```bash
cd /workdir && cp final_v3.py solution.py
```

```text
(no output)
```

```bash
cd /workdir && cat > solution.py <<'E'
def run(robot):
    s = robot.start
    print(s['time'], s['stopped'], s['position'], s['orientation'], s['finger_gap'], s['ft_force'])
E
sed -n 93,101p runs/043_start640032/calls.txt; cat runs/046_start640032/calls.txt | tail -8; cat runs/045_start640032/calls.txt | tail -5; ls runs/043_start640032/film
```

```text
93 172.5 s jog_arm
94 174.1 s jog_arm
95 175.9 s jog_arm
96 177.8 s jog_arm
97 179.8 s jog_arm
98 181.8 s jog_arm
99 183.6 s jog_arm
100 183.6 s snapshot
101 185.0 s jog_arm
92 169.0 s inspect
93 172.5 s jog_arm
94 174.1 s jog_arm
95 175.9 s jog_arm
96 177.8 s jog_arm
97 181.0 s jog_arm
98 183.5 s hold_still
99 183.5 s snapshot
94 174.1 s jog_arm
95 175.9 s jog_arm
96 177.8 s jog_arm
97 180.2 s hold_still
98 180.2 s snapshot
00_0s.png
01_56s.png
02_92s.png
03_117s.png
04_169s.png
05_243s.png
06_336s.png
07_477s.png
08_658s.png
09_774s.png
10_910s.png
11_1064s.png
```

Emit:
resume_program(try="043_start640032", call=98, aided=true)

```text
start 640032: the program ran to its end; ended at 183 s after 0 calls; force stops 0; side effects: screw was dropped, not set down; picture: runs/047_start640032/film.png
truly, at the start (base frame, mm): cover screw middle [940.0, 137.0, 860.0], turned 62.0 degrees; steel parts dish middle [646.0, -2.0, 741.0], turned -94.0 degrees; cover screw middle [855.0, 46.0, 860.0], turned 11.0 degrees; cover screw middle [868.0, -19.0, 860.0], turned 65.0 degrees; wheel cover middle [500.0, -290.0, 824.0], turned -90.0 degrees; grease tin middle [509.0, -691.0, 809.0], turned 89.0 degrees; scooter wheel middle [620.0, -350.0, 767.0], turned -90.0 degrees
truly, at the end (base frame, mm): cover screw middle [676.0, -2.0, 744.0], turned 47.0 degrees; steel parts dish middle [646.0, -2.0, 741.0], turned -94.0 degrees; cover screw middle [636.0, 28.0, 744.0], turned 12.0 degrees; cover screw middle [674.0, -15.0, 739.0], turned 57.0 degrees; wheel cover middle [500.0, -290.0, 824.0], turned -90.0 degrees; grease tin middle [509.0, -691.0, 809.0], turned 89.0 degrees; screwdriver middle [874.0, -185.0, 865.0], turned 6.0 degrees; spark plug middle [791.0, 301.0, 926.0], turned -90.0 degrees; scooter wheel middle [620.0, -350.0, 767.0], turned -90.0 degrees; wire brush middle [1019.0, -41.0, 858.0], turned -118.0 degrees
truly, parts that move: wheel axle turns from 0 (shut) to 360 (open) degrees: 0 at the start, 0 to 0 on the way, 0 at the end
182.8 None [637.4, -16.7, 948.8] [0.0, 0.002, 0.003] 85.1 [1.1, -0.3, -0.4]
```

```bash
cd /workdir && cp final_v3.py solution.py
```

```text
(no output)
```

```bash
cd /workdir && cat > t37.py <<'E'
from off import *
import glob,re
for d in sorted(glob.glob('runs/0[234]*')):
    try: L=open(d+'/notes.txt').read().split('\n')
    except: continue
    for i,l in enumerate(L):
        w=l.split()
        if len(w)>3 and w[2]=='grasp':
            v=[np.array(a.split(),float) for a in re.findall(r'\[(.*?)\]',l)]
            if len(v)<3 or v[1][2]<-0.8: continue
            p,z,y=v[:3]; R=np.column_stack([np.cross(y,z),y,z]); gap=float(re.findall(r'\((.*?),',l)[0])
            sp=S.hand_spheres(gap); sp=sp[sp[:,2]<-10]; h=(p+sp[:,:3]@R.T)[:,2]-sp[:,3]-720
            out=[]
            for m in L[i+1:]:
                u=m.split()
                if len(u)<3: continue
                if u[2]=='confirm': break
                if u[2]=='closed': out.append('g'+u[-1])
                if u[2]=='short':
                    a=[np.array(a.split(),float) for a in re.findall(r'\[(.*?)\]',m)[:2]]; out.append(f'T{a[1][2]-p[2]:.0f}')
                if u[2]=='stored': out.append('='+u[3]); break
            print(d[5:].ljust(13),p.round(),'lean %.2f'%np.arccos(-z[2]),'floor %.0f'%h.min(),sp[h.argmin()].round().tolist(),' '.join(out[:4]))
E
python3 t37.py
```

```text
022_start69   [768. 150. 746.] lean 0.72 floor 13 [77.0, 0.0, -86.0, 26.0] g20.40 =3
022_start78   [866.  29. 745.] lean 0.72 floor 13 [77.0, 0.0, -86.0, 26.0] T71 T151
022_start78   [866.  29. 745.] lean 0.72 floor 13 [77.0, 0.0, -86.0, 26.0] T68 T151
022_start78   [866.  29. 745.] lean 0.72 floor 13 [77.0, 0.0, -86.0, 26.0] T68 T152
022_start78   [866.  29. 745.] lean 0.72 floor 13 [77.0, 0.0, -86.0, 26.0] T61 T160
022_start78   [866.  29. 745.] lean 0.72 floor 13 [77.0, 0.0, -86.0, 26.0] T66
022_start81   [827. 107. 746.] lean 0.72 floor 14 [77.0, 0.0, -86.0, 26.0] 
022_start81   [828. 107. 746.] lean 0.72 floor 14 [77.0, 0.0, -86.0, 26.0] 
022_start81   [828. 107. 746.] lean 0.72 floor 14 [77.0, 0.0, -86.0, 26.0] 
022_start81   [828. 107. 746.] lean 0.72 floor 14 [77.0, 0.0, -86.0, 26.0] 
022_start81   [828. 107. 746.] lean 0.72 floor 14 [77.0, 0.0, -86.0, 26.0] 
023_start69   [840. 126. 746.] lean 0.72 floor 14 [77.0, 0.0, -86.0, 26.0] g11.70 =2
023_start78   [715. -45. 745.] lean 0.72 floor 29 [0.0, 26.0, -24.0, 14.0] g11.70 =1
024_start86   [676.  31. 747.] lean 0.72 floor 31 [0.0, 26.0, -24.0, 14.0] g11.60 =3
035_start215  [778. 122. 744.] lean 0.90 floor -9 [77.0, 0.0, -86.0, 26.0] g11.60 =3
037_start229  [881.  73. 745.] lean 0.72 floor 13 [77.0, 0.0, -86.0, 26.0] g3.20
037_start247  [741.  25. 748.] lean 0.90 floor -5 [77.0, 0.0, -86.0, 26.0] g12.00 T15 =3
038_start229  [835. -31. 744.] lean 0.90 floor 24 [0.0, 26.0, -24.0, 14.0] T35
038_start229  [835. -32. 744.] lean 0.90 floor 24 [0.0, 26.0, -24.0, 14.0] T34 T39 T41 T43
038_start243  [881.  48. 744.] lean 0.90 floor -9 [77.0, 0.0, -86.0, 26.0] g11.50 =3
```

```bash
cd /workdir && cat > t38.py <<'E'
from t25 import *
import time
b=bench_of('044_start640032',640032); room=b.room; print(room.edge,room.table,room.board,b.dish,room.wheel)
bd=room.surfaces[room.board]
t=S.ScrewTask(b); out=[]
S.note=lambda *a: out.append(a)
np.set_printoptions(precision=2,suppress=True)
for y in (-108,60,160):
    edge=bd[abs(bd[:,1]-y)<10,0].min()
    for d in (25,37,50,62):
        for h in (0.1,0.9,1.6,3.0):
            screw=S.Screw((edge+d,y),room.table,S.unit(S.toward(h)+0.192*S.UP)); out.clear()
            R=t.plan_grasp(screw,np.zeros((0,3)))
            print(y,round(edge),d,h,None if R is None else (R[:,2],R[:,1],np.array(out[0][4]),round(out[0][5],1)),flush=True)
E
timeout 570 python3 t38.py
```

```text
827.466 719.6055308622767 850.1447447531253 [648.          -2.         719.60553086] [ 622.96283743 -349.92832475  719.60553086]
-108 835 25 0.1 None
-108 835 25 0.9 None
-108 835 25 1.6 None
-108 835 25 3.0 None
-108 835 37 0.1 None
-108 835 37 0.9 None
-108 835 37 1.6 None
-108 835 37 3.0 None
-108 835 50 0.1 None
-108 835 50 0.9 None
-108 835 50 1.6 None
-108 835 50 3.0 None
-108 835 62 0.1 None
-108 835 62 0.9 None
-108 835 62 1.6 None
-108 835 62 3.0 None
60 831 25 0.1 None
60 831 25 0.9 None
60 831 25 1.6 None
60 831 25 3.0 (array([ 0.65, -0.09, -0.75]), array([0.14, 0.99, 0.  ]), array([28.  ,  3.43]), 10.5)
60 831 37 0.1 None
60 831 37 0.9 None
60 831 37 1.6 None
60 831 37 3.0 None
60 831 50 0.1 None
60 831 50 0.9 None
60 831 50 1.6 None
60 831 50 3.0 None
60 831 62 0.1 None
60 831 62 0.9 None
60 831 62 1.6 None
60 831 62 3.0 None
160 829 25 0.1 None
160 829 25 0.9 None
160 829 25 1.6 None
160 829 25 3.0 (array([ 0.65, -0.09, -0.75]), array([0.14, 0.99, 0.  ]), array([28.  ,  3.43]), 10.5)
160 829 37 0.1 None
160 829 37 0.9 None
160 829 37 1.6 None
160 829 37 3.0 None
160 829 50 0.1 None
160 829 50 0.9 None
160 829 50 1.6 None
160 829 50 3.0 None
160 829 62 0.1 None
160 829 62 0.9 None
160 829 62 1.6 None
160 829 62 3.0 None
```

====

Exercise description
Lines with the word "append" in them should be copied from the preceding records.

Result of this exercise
                if u[2]=='closed': out.append('g'+u[-1])
                    a=[np.array(a.split(),float) for a in re.findall(r'\[(.*?)\]',m)[:2]]; out.append(f'T{a[1][2]-p[2]:.0f}')
                if u[2]=='stored': out.append('='+u[3]); break
S.note=lambda *a: out.append(a)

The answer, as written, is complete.